Meta-analysis of utility of anti-MDA5 antibody measurement for identifying RP-ILD in patients with PM/DM.

We further examined the potential utility of anti-MDA5 antibody measurement for identifying RP-ILD in patients with PM/DM using a meta-analysis. Three studies were further excluded due to lack of control patients with PM/DM but without anti-MDA5 antibody ([18, 21, 24]) (see Supplementary Figure 1, available in the online version of this article at http://onlinelibrary.wiley.com/doi/10.1002/acr.21985/abstract). In total, the meta-analysis included 631 patients with PM/DM, consisting of 168 with anti-MDA5 antibody and 463 without it.
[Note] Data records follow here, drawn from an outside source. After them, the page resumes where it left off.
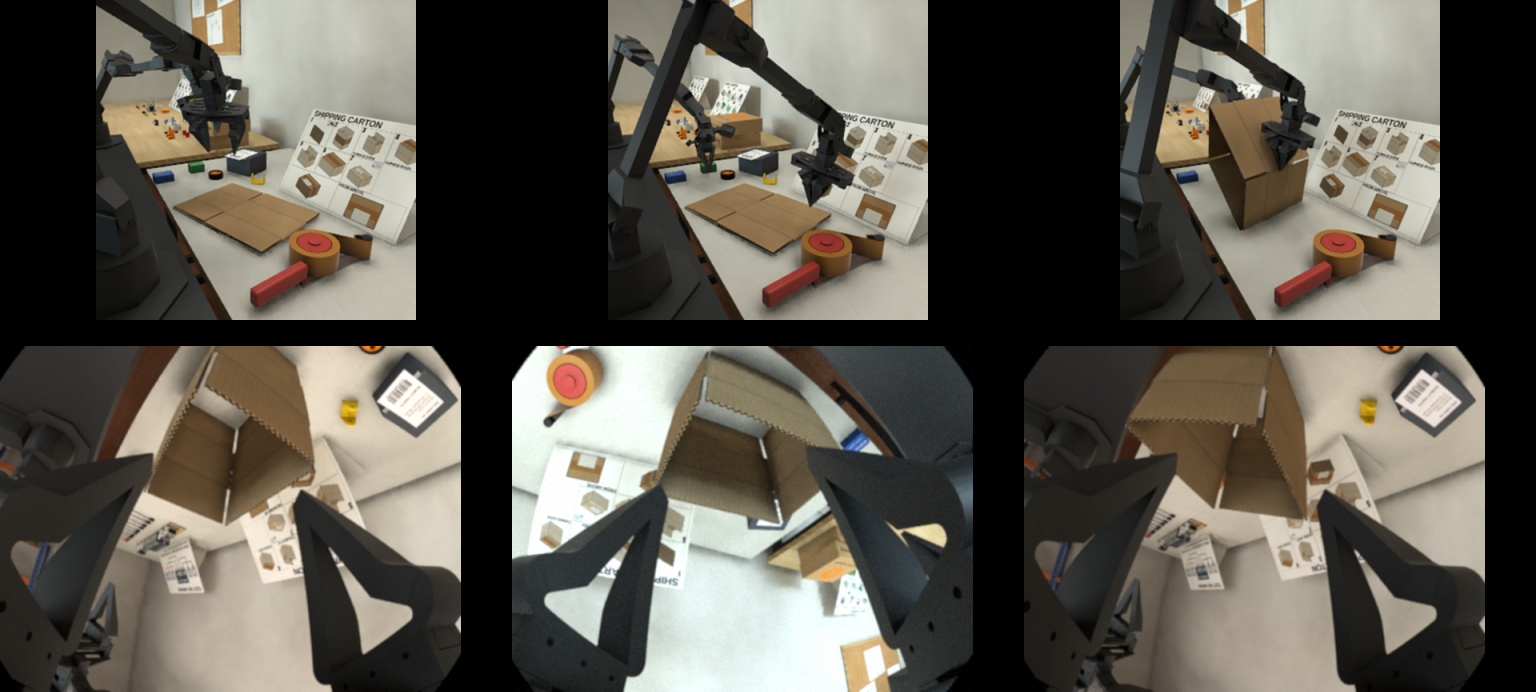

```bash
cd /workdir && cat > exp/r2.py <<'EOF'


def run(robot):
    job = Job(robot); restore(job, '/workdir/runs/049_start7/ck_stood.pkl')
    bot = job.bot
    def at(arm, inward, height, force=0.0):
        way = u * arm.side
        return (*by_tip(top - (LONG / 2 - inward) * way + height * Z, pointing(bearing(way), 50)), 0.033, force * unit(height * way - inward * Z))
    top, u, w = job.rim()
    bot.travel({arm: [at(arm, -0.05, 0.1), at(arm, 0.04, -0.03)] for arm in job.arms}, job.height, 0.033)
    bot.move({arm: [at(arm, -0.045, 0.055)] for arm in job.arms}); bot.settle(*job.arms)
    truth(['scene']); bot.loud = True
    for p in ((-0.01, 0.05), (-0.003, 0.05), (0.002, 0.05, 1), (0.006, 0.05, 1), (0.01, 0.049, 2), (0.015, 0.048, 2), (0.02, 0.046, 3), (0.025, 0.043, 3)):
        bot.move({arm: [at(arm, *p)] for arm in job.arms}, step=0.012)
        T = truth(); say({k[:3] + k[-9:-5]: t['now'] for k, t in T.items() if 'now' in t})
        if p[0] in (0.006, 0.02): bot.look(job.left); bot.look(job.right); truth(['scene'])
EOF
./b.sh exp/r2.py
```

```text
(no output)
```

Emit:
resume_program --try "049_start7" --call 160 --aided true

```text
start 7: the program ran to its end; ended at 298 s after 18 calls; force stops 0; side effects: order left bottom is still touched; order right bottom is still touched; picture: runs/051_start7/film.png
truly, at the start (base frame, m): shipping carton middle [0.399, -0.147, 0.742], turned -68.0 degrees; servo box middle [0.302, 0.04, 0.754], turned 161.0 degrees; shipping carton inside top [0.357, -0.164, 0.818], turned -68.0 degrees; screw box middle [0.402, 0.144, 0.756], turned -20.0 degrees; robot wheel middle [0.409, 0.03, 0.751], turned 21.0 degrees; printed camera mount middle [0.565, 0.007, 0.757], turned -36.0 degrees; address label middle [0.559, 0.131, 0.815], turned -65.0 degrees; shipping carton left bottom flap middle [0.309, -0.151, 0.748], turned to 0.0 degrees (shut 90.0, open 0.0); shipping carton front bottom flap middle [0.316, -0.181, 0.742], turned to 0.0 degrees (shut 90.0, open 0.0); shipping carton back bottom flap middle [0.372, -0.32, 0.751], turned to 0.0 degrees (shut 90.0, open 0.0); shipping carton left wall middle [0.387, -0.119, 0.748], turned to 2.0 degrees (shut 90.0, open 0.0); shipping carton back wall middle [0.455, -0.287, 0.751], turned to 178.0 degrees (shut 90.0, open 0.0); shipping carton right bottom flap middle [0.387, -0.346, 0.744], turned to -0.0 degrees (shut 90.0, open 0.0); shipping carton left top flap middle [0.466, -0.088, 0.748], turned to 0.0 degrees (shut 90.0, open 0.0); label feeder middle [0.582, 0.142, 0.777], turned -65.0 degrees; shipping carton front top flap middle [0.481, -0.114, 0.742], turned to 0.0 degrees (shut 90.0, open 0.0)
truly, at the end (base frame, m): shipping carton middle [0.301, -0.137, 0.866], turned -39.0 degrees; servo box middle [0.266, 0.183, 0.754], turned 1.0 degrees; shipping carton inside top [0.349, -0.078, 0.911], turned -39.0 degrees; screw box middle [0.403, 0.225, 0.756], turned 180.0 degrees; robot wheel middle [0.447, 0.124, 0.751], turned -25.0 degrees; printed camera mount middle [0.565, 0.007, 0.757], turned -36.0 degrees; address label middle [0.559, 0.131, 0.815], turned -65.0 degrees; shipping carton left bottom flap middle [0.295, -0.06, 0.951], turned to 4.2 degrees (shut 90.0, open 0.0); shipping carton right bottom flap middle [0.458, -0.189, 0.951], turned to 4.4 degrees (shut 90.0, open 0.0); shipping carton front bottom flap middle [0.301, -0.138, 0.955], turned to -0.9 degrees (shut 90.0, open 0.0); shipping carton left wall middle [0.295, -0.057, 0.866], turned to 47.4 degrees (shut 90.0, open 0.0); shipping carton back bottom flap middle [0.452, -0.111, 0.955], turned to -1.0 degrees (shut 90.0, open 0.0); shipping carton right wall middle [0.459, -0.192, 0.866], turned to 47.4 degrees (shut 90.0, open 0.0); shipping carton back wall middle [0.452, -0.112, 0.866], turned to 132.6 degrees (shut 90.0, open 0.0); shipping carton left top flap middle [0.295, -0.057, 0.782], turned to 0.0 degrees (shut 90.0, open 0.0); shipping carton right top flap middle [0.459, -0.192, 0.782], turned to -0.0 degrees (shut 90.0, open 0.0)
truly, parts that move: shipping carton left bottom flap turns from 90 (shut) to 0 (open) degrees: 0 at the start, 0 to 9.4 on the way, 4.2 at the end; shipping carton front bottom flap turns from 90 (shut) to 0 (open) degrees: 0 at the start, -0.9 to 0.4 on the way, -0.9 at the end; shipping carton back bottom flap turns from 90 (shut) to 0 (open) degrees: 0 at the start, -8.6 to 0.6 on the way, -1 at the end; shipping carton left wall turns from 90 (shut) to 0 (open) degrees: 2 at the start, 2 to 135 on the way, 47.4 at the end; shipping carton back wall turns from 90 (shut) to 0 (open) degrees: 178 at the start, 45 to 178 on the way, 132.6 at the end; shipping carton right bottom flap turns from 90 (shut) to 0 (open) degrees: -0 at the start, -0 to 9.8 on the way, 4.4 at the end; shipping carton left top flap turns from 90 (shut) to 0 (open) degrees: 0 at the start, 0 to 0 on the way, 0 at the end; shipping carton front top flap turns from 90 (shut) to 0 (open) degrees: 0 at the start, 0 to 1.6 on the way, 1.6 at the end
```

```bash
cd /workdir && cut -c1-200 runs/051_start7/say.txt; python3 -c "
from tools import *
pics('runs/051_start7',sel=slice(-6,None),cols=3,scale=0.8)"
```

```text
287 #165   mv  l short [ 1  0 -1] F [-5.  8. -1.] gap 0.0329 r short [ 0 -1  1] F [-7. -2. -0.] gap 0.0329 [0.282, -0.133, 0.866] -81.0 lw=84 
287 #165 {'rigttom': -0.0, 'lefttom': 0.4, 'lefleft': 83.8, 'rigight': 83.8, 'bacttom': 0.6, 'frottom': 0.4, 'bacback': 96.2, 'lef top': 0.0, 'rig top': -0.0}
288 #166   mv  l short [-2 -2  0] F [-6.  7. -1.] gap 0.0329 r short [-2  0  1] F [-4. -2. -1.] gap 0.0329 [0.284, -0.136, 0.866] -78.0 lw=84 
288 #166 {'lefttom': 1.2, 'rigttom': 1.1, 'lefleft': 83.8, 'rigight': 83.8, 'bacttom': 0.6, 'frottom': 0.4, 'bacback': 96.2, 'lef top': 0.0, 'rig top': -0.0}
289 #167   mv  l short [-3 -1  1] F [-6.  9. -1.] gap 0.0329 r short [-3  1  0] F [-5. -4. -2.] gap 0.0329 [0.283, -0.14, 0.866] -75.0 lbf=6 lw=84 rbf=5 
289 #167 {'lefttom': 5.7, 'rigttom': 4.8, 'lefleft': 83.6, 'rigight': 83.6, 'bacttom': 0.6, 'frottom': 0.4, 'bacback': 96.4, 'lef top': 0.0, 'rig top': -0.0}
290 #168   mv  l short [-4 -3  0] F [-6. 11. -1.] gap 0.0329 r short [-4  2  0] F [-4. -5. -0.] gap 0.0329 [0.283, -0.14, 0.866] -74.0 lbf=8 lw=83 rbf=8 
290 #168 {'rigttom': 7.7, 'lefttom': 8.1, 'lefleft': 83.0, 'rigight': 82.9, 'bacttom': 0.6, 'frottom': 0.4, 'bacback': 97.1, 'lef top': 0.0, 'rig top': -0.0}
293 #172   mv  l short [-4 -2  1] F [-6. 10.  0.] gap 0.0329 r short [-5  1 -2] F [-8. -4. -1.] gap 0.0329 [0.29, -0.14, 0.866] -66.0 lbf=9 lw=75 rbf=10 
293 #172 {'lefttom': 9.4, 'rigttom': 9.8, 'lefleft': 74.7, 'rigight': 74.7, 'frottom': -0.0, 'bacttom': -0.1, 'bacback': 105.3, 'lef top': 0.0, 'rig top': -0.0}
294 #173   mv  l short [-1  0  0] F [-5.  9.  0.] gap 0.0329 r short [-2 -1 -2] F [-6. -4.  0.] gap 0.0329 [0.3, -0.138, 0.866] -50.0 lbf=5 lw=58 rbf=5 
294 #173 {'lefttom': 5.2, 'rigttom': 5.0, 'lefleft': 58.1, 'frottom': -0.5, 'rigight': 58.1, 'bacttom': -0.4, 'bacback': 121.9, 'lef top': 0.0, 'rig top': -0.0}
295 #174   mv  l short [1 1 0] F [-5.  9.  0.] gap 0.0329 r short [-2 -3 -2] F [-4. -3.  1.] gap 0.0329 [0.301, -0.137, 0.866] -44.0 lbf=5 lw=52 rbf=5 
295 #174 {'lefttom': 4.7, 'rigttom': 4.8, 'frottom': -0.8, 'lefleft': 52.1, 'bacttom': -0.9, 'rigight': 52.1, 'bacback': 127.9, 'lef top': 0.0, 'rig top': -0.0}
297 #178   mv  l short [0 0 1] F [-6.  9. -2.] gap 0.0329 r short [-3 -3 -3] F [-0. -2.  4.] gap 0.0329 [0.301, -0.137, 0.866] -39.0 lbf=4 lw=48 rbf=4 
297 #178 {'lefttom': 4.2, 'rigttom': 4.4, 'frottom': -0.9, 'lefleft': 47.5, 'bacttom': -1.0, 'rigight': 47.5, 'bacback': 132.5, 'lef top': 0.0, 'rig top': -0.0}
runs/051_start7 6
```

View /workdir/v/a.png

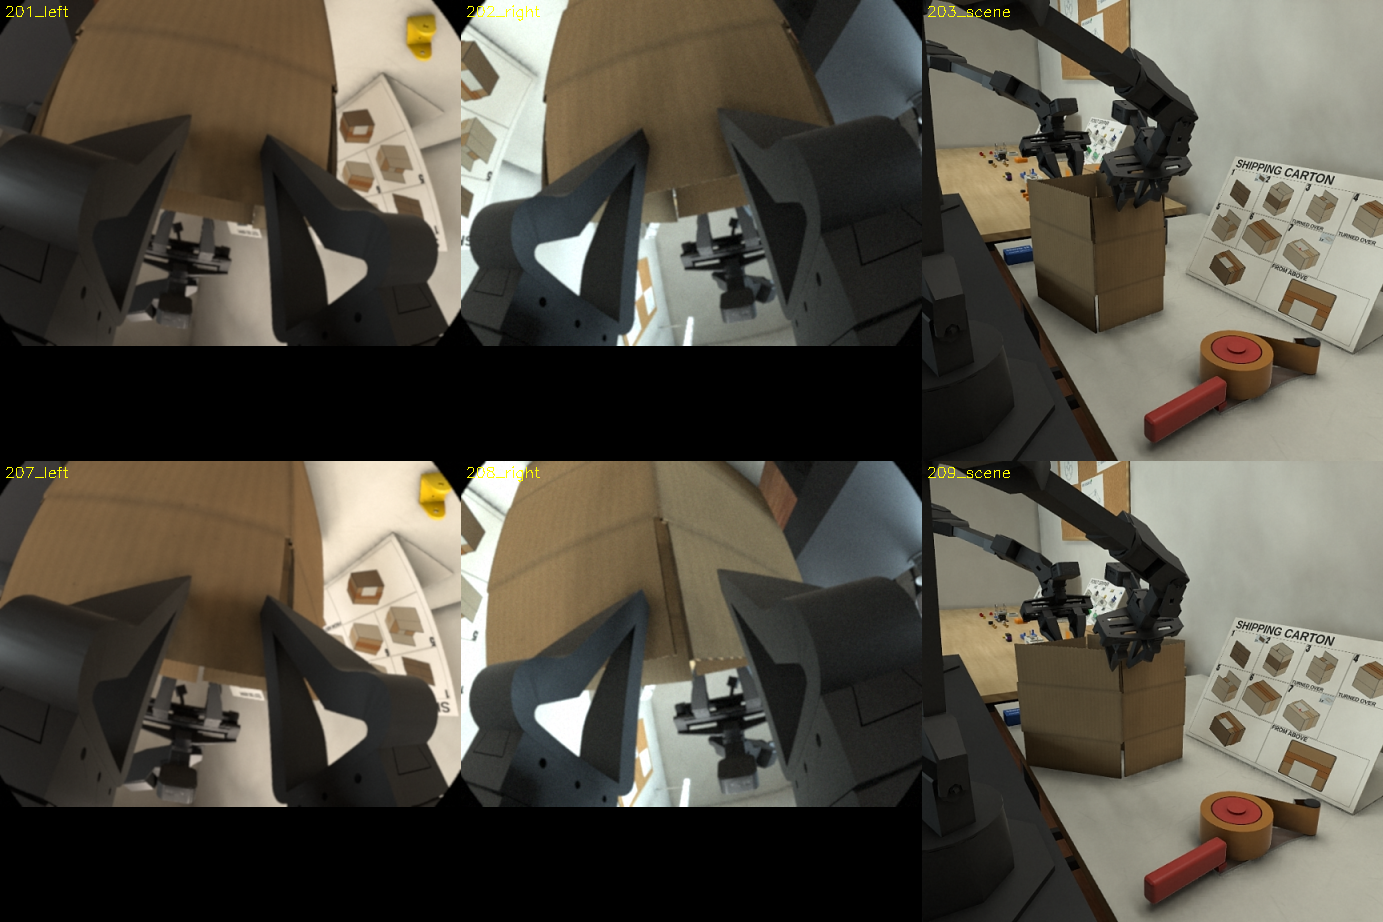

As shown in Figure 2A, sensitivity values for the individual studies ranged from 40% to 100%, and the pooled estimated sensitivity was 77% (95% CI 64–87%), with some heterogeneity between the studies. Specificity values for the individual studies ranged from 63% to 100%, and the pooled estimated specificity was excellent (86%, 95% CI 79–90%) (Figure 2B). The LRs for a positive result of anti-MDA5 antibody ranged from 1.37 to 32.45 across the studies, with a pooled estimate of 5.37 (95% CI 3.51–8.21), while the LRs for a negative result were between 0.11 and 0.84, with a pooled estimate of 0.26 (95% CI 0.16–0.44), although there was considerable heterogeneity between the studies. These estimates are not affected by the presence of publication bias as demonstrated by the symmetry of the funnel plot (see Supplementary Figure 2, available in the online version of this article at http://onlinelibrary.wiley.com/doi/10.1002/acr.21985/abstract). Finally, the DORs for the individual studies had the widest range, from 1.63 to 139.4, with an overall value of 20.41 (95% CI 9.02–46.20) and substantial heterogeneity (Figure 2C).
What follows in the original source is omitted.